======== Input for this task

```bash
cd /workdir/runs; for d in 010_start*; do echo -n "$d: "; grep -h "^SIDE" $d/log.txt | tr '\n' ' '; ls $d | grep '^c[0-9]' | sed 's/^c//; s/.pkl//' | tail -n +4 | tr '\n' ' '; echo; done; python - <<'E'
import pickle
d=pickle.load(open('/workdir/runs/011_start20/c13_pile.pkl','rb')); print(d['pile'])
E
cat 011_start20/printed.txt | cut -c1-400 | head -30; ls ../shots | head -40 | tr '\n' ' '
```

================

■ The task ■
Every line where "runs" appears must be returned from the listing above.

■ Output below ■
cd /workdir/runs; for d in 010_start*; do echo -n "$d: "; grep -h "^SIDE" $d/log.txt | tr '\n' ' '; ls $d | grep '^c[0-9]' | sed 's/^c//; s/.pkl//' | tail -n +4 | tr '\n' ' '; echo; done; python - <<'E'
d=pickle.load(open('/workdir/runs/011_start20/c13_pile.pkl','rb')); print(d['pile'])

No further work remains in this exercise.